I can honestly say for only being 27 years old, I really do not have any major loose ends relationally that I would need to tie up if given months to live. I would spend less time at work and more time with those I love, but since I will most likely be here a few more years, I have spend that time at work currently.

Eileen,
It was a pleasure to meet you, even it it was a very short visit. You are very wise and smart. I enjoy your writings and you have taught me a lot over the past couple months within your writings.

Thank you!
meredith

Carrie K said...

But a magical cure is so much easier. Although why would it be? What's so difficult about facing life as it is? Beats me, but I'm guilty of it myself.

Probably because real life more often than not, is a bitch.

Glorious Hats said...

Thankfully you are putting it all out there for us to read and think and respond. It cannot have come easily, to find that sort of peace, acceptance and grace. Those of us whom you touch are generally a few to many paces behind as it takes time for us to also come to terms with our response and feelings too.

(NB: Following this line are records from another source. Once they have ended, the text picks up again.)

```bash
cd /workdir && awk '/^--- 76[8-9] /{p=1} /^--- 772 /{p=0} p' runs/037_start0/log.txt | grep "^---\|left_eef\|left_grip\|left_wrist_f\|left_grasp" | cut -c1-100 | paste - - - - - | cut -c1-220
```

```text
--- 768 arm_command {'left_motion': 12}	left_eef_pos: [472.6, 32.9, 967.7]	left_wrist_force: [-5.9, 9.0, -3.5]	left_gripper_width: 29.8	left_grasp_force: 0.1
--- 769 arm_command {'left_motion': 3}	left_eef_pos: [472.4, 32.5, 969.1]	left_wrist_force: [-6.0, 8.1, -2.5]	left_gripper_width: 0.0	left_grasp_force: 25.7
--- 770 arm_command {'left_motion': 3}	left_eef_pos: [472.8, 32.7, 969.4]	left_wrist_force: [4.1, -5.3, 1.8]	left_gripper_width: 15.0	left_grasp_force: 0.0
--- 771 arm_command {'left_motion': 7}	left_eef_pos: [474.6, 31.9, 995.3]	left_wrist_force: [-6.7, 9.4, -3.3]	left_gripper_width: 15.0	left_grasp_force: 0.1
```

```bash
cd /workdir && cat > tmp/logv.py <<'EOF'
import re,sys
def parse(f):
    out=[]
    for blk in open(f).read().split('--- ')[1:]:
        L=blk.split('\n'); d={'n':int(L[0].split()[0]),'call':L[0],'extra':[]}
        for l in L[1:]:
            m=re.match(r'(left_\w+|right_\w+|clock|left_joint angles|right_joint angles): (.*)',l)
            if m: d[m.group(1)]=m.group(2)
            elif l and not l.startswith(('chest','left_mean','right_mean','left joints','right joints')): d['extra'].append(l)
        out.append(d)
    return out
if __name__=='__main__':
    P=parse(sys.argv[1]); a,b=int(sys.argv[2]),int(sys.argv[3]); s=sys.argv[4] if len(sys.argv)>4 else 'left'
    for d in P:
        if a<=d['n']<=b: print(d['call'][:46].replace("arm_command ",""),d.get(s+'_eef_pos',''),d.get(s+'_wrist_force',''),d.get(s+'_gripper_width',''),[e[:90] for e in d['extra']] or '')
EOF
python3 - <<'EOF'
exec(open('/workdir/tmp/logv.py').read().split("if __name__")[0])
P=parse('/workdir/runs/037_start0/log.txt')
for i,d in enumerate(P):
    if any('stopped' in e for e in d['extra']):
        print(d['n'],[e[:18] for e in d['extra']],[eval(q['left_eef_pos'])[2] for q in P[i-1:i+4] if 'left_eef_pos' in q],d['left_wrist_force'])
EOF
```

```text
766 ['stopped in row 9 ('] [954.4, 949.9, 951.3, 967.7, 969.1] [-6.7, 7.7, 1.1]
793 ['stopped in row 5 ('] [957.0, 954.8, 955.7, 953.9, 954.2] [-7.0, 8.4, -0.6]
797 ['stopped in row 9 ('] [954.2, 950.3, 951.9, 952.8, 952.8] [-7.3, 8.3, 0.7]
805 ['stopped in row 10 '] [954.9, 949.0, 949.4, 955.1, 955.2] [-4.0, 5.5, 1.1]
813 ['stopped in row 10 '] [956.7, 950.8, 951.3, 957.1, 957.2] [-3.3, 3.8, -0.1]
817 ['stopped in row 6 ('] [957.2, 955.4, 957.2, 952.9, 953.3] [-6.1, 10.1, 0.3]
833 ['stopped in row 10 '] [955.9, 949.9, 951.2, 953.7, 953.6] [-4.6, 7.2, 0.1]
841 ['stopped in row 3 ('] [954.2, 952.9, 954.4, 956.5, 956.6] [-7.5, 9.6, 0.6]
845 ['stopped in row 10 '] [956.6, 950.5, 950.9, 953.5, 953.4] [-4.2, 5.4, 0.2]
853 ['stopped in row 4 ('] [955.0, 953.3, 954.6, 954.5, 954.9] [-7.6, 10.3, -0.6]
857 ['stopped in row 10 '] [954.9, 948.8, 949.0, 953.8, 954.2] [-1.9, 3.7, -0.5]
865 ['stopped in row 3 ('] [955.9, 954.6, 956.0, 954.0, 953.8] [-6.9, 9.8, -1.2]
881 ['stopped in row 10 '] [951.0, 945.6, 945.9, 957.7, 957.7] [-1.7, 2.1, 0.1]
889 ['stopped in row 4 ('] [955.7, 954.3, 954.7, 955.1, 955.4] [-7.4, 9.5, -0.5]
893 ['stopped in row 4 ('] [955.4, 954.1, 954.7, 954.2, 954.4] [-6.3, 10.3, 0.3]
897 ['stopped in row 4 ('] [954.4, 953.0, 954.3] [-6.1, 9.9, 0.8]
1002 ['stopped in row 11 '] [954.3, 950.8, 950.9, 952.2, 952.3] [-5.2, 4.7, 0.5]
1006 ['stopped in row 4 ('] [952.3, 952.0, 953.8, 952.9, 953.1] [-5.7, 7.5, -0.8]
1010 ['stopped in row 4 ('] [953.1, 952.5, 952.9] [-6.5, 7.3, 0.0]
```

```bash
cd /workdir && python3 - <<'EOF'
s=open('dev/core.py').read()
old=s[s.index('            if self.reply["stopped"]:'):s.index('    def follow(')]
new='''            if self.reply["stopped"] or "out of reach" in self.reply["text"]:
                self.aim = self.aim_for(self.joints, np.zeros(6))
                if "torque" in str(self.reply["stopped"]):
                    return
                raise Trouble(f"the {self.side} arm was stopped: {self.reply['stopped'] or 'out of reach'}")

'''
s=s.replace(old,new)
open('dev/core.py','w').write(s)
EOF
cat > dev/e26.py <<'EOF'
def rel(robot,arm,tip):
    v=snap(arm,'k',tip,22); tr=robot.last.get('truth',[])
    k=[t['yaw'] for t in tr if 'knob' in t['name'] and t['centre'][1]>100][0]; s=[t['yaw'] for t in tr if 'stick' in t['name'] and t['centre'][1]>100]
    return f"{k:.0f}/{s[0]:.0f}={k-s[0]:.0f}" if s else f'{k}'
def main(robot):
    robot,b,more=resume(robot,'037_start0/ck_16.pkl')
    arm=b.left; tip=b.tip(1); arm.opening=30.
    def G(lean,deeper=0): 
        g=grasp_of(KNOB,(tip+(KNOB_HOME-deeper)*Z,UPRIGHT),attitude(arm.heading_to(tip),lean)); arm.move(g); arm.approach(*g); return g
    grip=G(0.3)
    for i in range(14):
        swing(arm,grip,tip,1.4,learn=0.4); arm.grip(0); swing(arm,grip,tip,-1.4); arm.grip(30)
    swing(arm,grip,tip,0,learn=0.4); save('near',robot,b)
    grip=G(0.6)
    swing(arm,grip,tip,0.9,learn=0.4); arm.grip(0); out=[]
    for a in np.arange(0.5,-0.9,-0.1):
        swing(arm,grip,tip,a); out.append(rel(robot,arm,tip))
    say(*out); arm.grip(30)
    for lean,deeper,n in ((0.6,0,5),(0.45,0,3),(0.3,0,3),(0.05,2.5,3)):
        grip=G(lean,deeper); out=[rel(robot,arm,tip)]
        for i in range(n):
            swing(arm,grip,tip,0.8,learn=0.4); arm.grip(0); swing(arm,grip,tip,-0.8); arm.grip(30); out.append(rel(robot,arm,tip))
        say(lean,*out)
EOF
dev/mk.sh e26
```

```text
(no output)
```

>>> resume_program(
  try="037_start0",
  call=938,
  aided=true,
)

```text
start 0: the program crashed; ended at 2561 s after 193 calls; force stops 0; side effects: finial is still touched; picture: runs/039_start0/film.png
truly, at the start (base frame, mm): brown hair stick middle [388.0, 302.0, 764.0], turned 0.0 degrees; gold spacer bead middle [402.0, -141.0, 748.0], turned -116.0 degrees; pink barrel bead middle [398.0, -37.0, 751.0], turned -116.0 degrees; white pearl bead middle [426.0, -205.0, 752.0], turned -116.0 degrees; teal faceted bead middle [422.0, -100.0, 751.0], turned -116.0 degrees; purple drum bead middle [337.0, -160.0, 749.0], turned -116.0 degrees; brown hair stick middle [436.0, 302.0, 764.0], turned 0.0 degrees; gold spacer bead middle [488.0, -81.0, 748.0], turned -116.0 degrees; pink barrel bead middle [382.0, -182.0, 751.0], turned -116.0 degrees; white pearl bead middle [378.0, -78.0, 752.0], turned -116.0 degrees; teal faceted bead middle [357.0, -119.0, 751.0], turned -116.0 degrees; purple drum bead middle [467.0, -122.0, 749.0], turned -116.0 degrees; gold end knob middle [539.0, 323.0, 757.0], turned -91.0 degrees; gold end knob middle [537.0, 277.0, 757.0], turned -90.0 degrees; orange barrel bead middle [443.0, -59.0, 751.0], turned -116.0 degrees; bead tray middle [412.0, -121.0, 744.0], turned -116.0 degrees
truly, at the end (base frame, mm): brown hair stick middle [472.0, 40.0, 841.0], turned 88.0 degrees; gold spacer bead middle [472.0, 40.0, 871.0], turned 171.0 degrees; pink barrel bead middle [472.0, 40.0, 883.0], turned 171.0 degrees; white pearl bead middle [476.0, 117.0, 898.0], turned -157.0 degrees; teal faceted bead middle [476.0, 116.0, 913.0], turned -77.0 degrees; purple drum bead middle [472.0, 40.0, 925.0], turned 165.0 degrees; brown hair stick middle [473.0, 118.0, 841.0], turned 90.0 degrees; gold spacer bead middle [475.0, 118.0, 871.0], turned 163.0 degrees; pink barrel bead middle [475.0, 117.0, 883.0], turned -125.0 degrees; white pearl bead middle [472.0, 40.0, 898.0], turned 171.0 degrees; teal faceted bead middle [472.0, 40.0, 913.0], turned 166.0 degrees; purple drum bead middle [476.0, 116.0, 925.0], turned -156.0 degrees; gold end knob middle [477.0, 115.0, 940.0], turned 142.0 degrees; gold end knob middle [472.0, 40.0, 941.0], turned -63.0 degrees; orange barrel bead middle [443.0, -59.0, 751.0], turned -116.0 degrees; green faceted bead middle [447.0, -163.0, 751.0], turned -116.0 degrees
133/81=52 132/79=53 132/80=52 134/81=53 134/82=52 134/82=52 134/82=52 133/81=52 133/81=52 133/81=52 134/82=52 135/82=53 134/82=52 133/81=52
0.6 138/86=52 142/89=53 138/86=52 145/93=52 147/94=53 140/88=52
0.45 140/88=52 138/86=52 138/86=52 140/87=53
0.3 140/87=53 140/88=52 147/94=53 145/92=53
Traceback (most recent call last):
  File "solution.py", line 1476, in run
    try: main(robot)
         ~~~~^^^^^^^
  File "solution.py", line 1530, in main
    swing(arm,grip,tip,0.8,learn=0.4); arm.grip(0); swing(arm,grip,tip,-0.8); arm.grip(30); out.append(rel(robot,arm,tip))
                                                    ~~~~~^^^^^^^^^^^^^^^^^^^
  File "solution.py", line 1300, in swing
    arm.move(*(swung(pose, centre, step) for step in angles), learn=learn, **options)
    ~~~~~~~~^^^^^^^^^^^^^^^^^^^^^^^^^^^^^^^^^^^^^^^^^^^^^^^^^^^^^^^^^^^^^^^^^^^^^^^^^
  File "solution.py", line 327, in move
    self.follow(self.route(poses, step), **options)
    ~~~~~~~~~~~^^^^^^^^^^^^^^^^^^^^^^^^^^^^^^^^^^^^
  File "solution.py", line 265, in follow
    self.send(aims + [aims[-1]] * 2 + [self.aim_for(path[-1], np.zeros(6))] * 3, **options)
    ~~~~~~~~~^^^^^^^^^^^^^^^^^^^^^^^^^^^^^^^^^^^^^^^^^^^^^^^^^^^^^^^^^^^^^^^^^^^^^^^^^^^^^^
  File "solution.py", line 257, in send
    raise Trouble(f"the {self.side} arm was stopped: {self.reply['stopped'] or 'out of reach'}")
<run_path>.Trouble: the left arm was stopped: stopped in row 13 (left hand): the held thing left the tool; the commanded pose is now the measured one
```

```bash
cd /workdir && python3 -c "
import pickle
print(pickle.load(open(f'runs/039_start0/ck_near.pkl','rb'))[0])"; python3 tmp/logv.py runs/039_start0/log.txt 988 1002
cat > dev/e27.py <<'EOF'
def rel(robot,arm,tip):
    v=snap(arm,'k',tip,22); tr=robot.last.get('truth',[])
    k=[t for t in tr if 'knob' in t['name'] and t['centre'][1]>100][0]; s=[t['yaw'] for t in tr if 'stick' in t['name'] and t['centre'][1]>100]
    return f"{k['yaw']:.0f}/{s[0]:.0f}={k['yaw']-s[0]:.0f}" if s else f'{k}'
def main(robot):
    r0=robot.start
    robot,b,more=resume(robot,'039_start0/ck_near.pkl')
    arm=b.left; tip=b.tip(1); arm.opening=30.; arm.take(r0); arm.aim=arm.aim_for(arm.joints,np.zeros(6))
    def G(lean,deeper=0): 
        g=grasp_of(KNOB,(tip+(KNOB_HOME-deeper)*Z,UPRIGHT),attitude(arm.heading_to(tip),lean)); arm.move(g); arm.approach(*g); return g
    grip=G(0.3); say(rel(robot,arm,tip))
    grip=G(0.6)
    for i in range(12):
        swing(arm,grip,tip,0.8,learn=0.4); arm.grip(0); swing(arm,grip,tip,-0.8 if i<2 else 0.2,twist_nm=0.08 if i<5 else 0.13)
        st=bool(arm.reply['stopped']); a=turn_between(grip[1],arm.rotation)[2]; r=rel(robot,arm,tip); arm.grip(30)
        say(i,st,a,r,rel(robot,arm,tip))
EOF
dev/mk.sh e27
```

Hope for the best, plan for the worst. Let us have both eventualities covered. And let us not dawdle and delay in that process.

So if you and I and D want to do a road trip this summer, we best set a day, time and get it going.

I'm planning on a booth at SH next year. Planning and hoping that you will be there too with a booth of your own. If it turns out that you are not up to it at the time or can only be there in spirit, let us do think of some way to have some of your yarn, your work there - either in fashion show, or for sale in one of our booths so that no matter what happens that part of the dream will occur.

Without your encouragement, enthusiasm, joy for SH - I would likely not have gone at all this year, much less as a vendor. Thanks for providing that inspiration.

Also because of your ability to share feelings and reality of life for you these days - have taken a closer look at my own life and times. Doing some refocusing - taking more care to communicate with the family and friends that mean much to me. Thanks for that, Eileen. You are a precious gem of a friend.
Jane

Ellen said...

Is it okay if I cry? Because I am, after reading your post and all the comments of the people whose lives you have touched along with mine. I think you are a brave woman and I think you are a kind woman and I'm very glad we've met, even if only online through the craziest fiber list I have ever been a part of. I promise to take lots of pictures of my fests this year and post them so you can go with me, even if only online. I wish you well and send you hugs and love and friendship and I thank you for saying the things you have said because they need to be said. Love your friends and your family because you don't know when you will not see them again...
Ellen

Laughingrat said...

Take care, Eileen. I do wish there was something else I could do or say. Thank you for talking about all of this so frankly here.